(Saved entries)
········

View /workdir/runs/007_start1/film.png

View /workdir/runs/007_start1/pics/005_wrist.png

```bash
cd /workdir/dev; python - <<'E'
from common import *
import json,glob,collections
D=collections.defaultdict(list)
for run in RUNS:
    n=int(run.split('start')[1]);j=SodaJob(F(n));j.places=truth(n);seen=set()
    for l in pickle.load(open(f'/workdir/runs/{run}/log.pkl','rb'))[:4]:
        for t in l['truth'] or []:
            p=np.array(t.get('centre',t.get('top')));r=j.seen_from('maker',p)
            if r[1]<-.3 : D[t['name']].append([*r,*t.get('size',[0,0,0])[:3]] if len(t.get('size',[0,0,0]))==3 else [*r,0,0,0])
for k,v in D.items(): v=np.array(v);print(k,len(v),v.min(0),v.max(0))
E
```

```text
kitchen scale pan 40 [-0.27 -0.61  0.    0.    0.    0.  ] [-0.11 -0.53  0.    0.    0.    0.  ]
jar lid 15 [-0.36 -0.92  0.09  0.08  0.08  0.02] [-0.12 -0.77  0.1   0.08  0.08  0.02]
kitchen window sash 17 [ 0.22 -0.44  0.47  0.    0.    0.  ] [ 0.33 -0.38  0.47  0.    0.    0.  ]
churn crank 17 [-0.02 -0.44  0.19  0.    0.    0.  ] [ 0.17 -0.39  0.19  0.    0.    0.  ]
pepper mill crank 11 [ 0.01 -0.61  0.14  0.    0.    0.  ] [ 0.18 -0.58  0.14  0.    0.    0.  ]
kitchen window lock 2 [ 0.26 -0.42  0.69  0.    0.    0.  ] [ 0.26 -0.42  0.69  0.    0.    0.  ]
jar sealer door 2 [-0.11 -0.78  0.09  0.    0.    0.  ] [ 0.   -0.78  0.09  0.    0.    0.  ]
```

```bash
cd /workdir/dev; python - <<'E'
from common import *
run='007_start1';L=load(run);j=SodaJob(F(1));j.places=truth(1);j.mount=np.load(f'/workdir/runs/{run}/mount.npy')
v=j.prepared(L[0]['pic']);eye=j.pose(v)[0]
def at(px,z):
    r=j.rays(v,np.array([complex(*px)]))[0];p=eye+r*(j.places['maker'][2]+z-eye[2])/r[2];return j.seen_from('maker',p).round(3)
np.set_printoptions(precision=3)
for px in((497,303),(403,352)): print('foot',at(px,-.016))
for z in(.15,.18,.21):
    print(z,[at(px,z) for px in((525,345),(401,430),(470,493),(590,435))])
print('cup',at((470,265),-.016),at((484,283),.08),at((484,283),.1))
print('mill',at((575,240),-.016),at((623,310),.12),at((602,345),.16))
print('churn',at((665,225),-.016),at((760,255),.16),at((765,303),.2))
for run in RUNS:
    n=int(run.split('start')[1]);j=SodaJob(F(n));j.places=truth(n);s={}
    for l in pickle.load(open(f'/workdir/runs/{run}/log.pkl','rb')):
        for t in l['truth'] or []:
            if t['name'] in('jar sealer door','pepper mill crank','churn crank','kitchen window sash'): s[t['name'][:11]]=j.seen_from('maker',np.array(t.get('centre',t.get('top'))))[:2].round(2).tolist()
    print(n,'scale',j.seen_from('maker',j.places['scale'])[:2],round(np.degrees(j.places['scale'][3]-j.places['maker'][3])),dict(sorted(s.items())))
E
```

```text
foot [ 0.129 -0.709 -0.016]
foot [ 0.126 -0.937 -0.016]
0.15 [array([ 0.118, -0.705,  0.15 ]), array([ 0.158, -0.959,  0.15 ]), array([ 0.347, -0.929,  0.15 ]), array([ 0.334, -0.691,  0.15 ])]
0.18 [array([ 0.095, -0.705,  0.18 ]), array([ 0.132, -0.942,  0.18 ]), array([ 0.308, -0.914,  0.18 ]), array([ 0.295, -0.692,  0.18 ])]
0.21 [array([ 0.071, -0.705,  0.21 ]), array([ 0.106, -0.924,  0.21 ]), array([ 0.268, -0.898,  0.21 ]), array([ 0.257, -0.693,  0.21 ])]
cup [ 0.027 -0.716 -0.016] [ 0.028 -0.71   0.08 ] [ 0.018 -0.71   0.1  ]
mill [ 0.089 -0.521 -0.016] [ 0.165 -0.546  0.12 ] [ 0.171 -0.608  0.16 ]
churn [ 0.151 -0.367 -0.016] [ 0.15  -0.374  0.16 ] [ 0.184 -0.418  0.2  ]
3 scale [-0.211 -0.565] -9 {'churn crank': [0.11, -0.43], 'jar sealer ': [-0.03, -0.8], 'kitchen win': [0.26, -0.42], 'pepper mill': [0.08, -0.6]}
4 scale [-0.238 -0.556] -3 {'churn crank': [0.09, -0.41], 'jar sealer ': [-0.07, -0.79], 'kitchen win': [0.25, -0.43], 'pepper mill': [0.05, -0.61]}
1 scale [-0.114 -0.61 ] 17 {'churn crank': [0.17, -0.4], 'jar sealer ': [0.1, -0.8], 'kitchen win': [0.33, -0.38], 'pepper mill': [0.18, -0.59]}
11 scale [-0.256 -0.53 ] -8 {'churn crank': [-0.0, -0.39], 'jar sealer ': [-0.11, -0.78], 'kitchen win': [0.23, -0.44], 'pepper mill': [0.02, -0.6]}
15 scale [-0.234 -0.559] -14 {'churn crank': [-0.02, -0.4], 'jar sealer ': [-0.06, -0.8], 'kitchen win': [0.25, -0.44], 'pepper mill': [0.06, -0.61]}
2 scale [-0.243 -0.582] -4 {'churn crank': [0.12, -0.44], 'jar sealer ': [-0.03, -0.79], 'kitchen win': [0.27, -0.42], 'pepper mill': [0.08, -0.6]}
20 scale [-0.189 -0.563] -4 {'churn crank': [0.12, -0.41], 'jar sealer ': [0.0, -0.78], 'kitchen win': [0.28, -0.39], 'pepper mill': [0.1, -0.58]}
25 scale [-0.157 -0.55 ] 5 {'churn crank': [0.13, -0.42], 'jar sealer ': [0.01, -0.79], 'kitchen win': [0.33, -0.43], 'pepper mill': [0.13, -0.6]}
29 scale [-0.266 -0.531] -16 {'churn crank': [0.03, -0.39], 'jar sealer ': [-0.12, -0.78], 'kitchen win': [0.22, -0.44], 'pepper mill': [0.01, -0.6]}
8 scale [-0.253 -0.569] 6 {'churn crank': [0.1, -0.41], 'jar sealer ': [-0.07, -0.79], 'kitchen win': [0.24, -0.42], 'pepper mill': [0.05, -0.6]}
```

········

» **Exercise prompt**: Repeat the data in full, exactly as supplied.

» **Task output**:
View /workdir/runs/007_start1/film.png

View /workdir/runs/007_start1/pics/005_wrist.png

```bash
cd /workdir/dev; python - <<'E'
from common import *
import json,glob,collections
D=collections.defaultdict(list)
for run in RUNS:
    n=int(run.split('start')[1]);j=SodaJob(F(n));j.places=truth(n);seen=set()
    for l in pickle.load(open(f'/workdir/runs/{run}/log.pkl','rb'))[:4]:
        for t in l['truth'] or []:
            p=np.array(t.get('centre',t.get('top')));r=j.seen_from('maker',p)
            if r[1]<-.3 : D[t['name']].append([*r,*t.get('size',[0,0,0])[:3]] if len(t.get('size',[0,0,0]))==3 else [*r,0,0,0])
for k,v in D.items(): v=np.array(v);print(k,len(v),v.min(0),v.max(0))
E
```

```text
kitchen scale pan 40 [-0.27 -0.61  0.    0.    0.    0.  ] [-0.11 -0.53  0.    0.    0.    0.  ]
jar lid 15 [-0.36 -0.92  0.09  0.08  0.08  0.02] [-0.12 -0.77  0.1   0.08  0.08  0.02]
kitchen window sash 17 [ 0.22 -0.44  0.47  0.    0.    0.  ] [ 0.33 -0.38  0.47  0.    0.    0.  ]
churn crank 17 [-0.02 -0.44  0.19  0.    0.    0.  ] [ 0.17 -0.39  0.19  0.    0.    0.  ]
pepper mill crank 11 [ 0.01 -0.61  0.14  0.    0.    0.  ] [ 0.18 -0.58  0.14  0.    0.    0.  ]
kitchen window lock 2 [ 0.26 -0.42  0.69  0.    0.    0.  ] [ 0.26 -0.42  0.69  0.    0.    0.  ]
jar sealer door 2 [-0.11 -0.78  0.09  0.    0.    0.  ] [ 0.   -0.78  0.09  0.    0.    0.  ]
```

```bash
cd /workdir/dev; python - <<'E'
from common import *
run='007_start1';L=load(run);j=SodaJob(F(1));j.places=truth(1);j.mount=np.load(f'/workdir/runs/{run}/mount.npy')
v=j.prepared(L[0]['pic']);eye=j.pose(v)[0]
def at(px,z):
    r=j.rays(v,np.array([complex(*px)]))[0];p=eye+r*(j.places['maker'][2]+z-eye[2])/r[2];return j.seen_from('maker',p).round(3)
np.set_printoptions(precision=3)
for px in((497,303),(403,352)): print('foot',at(px,-.016))
for z in(.15,.18,.21):
    print(z,[at(px,z) for px in((525,345),(401,430),(470,493),(590,435))])
print('cup',at((470,265),-.016),at((484,283),.08),at((484,283),.1))
print('mill',at((575,240),-.016),at((623,310),.12),at((602,345),.16))
print('churn',at((665,225),-.016),at((760,255),.16),at((765,303),.2))
for run in RUNS:
    n=int(run.split('start')[1]);j=SodaJob(F(n));j.places=truth(n);s={}
    for l in pickle.load(open(f'/workdir/runs/{run}/log.pkl','rb')):
        for t in l['truth'] or []:
            if t['name'] in('jar sealer door','pepper mill crank','churn crank','kitchen window sash'): s[t['name'][:11]]=j.seen_from('maker',np.array(t.get('centre',t.get('top'))))[:2].round(2).tolist()
    print(n,'scale',j.seen_from('maker',j.places['scale'])[:2],round(np.degrees(j.places['scale'][3]-j.places['maker'][3])),dict(sorted(s.items())))
E
```

```text
foot [ 0.129 -0.709 -0.016]
foot [ 0.126 -0.937 -0.016]
0.15 [array([ 0.118, -0.705,  0.15 ]), array([ 0.158, -0.959,  0.15 ]), array([ 0.347, -0.929,  0.15 ]), array([ 0.334, -0.691,  0.15 ])]
0.18 [array([ 0.095, -0.705,  0.18 ]), array([ 0.132, -0.942,  0.18 ]), array([ 0.308, -0.914,  0.18 ]), array([ 0.295, -0.692,  0.18 ])]
0.21 [array([ 0.071, -0.705,  0.21 ]), array([ 0.106, -0.924,  0.21 ]), array([ 0.268, -0.898,  0.21 ]), array([ 0.257, -0.693,  0.21 ])]
cup [ 0.027 -0.716 -0.016] [ 0.028 -0.71   0.08 ] [ 0.018 -0.71   0.1  ]
mill [ 0.089 -0.521 -0.016] [ 0.165 -0.546  0.12 ] [ 0.171 -0.608  0.16 ]
churn [ 0.151 -0.367 -0.016] [ 0.15  -0.374  0.16 ] [ 0.184 -0.418  0.2  ]
3 scale [-0.211 -0.565] -9 {'churn crank': [0.11, -0.43], 'jar sealer ': [-0.03, -0.8], 'kitchen win': [0.26, -0.42], 'pepper mill': [0.08, -0.6]}
4 scale [-0.238 -0.556] -3 {'churn crank': [0.09, -0.41], 'jar sealer ': [-0.07, -0.79], 'kitchen win': [0.25, -0.43], 'pepper mill': [0.05, -0.61]}
1 scale [-0.114 -0.61 ] 17 {'churn crank': [0.17, -0.4], 'jar sealer ': [0.1, -0.8], 'kitchen win': [0.33, -0.38], 'pepper mill': [0.18, -0.59]}
11 scale [-0.256 -0.53 ] -8 {'churn crank': [-0.0, -0.39], 'jar sealer ': [-0.11, -0.78], 'kitchen win': [0.23, -0.44], 'pepper mill': [0.02, -0.6]}
15 scale [-0.234 -0.559] -14 {'churn crank': [-0.02, -0.4], 'jar sealer ': [-0.06, -0.8], 'kitchen win': [0.25, -0.44], 'pepper mill': [0.06, -0.61]}
2 scale [-0.243 -0.582] -4 {'churn crank': [0.12, -0.44], 'jar sealer ': [-0.03, -0.79], 'kitchen win': [0.27, -0.42], 'pepper mill': [0.08, -0.6]}
20 scale [-0.189 -0.563] -4 {'churn crank': [0.12, -0.41], 'jar sealer ': [0.0, -0.78], 'kitchen win': [0.28, -0.39], 'pepper mill': [0.1, -0.58]}
25 scale [-0.157 -0.55 ] 5 {'churn crank': [0.13, -0.42], 'jar sealer ': [0.01, -0.79], 'kitchen win': [0.33, -0.43], 'pepper mill': [0.13, -0.6]}
29 scale [-0.266 -0.531] -16 {'churn crank': [0.03, -0.39], 'jar sealer ': [-0.12, -0.78], 'kitchen win': [0.22, -0.44], 'pepper mill': [0.01, -0.6]}
8 scale [-0.253 -0.569] 6 {'churn crank': [0.1, -0.41], 'jar sealer ': [-0.07, -0.79], 'kitchen win': [0.24, -0.42], 'pepper mill': [0.05, -0.6]}
```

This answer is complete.